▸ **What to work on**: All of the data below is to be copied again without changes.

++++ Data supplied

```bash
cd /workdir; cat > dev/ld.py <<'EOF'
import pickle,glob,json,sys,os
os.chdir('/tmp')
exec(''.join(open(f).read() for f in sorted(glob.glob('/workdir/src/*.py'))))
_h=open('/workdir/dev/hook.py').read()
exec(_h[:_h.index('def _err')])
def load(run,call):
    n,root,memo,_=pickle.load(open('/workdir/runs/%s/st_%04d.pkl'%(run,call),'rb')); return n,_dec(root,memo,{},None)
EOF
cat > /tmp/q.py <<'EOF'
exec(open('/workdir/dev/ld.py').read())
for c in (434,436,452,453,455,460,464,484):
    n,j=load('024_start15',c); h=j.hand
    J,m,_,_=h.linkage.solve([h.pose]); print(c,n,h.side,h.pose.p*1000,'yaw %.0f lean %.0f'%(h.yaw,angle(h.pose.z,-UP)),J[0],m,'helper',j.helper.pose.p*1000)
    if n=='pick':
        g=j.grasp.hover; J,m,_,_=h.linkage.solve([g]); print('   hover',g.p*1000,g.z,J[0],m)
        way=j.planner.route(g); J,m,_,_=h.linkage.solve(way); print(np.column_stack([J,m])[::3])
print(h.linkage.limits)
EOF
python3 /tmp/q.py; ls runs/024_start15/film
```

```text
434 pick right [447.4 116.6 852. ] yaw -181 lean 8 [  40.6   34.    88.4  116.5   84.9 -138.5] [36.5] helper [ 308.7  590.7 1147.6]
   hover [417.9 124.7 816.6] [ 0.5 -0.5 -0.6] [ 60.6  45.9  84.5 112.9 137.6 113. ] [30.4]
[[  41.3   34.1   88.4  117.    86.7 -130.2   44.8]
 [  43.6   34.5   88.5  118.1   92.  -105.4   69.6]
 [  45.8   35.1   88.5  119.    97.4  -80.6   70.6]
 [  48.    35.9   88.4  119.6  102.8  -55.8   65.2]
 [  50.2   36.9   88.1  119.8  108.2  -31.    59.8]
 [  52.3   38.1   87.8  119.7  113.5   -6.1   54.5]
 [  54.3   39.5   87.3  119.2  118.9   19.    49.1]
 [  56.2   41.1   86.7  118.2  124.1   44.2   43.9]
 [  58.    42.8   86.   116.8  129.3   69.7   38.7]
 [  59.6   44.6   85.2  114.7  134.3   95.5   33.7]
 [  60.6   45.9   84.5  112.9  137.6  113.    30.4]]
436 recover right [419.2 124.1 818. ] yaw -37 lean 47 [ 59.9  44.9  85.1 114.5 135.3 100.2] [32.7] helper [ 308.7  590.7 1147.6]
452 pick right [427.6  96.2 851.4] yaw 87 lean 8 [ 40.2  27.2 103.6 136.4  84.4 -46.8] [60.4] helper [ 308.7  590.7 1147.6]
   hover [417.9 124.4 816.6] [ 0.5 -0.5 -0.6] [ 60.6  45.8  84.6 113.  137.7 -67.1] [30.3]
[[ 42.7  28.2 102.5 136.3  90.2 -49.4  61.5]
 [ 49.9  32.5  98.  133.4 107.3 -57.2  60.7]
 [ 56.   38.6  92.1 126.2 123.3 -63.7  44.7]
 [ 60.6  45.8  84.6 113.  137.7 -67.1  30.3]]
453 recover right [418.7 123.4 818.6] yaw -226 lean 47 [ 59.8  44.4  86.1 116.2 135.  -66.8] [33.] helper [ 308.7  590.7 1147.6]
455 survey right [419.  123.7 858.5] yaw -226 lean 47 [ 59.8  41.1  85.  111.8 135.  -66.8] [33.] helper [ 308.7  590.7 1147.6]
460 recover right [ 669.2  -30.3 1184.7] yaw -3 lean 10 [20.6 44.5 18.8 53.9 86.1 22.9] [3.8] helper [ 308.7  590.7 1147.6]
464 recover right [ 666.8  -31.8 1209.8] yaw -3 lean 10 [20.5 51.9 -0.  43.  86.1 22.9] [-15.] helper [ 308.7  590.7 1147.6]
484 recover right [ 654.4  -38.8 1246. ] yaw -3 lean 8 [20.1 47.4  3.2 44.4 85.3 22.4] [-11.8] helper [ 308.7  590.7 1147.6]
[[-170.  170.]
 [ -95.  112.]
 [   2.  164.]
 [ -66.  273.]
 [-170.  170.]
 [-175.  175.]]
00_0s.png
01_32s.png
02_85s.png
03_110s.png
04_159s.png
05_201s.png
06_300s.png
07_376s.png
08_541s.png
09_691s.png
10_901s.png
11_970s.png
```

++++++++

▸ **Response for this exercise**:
```bash
cd /workdir; cat > dev/ld.py <<'EOF'
import pickle,glob,json,sys,os
os.chdir('/tmp')
exec(''.join(open(f).read() for f in sorted(glob.glob('/workdir/src/*.py'))))
_h=open('/workdir/dev/hook.py').read()
exec(_h[:_h.index('def _err')])
def load(run,call):
    n,root,memo,_=pickle.load(open('/workdir/runs/%s/st_%04d.pkl'%(run,call),'rb')); return n,_dec(root,memo,{},None)
EOF
cat > /tmp/q.py <<'EOF'
exec(open('/workdir/dev/ld.py').read())
for c in (434,436,452,453,455,460,464,484):
    n,j=load('024_start15',c); h=j.hand
    J,m,_,_=h.linkage.solve([h.pose]); print(c,n,h.side,h.pose.p*1000,'yaw %.0f lean %.0f'%(h.yaw,angle(h.pose.z,-UP)),J[0],m,'helper',j.helper.pose.p*1000)
    if n=='pick':
        g=j.grasp.hover; J,m,_,_=h.linkage.solve([g]); print('   hover',g.p*1000,g.z,J[0],m)
        way=j.planner.route(g); J,m,_,_=h.linkage.solve(way); print(np.column_stack([J,m])[::3])
print(h.linkage.limits)
EOF
python3 /tmp/q.py; ls runs/024_start15/film
```

```text
434 pick right [447.4 116.6 852. ] yaw -181 lean 8 [  40.6   34.    88.4  116.5   84.9 -138.5] [36.5] helper [ 308.7  590.7 1147.6]
   hover [417.9 124.7 816.6] [ 0.5 -0.5 -0.6] [ 60.6  45.9  84.5 112.9 137.6 113. ] [30.4]
[[  41.3   34.1   88.4  117.    86.7 -130.2   44.8]
 [  43.6   34.5   88.5  118.1   92.  -105.4   69.6]
 [  45.8   35.1   88.5  119.    97.4  -80.6   70.6]
 [  48.    35.9   88.4  119.6  102.8  -55.8   65.2]
 [  50.2   36.9   88.1  119.8  108.2  -31.    59.8]
 [  52.3   38.1   87.8  119.7  113.5   -6.1   54.5]
 [  54.3   39.5   87.3  119.2  118.9   19.    49.1]
 [  56.2   41.1   86.7  118.2  124.1   44.2   43.9]
 [  58.    42.8   86.   116.8  129.3   69.7   38.7]
 [  59.6   44.6   85.2  114.7  134.3   95.5   33.7]
 [  60.6   45.9   84.5  112.9  137.6  113.    30.4]]
436 recover right [419.2 124.1 818. ] yaw -37 lean 47 [ 59.9  44.9  85.1 114.5 135.3 100.2] [32.7] helper [ 308.7  590.7 1147.6]
452 pick right [427.6  96.2 851.4] yaw 87 lean 8 [ 40.2  27.2 103.6 136.4  84.4 -46.8] [60.4] helper [ 308.7  590.7 1147.6]
   hover [417.9 124.4 816.6] [ 0.5 -0.5 -0.6] [ 60.6  45.8  84.6 113.  137.7 -67.1] [30.3]
[[ 42.7  28.2 102.5 136.3  90.2 -49.4  61.5]
 [ 49.9  32.5  98.  133.4 107.3 -57.2  60.7]
 [ 56.   38.6  92.1 126.2 123.3 -63.7  44.7]
 [ 60.6  45.8  84.6 113.  137.7 -67.1  30.3]]
453 recover right [418.7 123.4 818.6] yaw -226 lean 47 [ 59.8  44.4  86.1 116.2 135.  -66.8] [33.] helper [ 308.7  590.7 1147.6]
455 survey right [419.  123.7 858.5] yaw -226 lean 47 [ 59.8  41.1  85.  111.8 135.  -66.8] [33.] helper [ 308.7  590.7 1147.6]
460 recover right [ 669.2  -30.3 1184.7] yaw -3 lean 10 [20.6 44.5 18.8 53.9 86.1 22.9] [3.8] helper [ 308.7  590.7 1147.6]
464 recover right [ 666.8  -31.8 1209.8] yaw -3 lean 10 [20.5 51.9 -0.  43.  86.1 22.9] [-15.] helper [ 308.7  590.7 1147.6]
484 recover right [ 654.4  -38.8 1246. ] yaw -3 lean 8 [20.1 47.4  3.2 44.4 85.3 22.4] [-11.8] helper [ 308.7  590.7 1147.6]
[[-170.  170.]
 [ -95.  112.]
 [   2.  164.]
 [ -66.  273.]
 [-170.  170.]
 [-175.  175.]]
00_0s.png
01_32s.png
02_85s.png
03_110s.png
04_159s.png
05_201s.png
06_300s.png
07_376s.png
08_541s.png
09_691s.png
10_901s.png
11_970s.png
```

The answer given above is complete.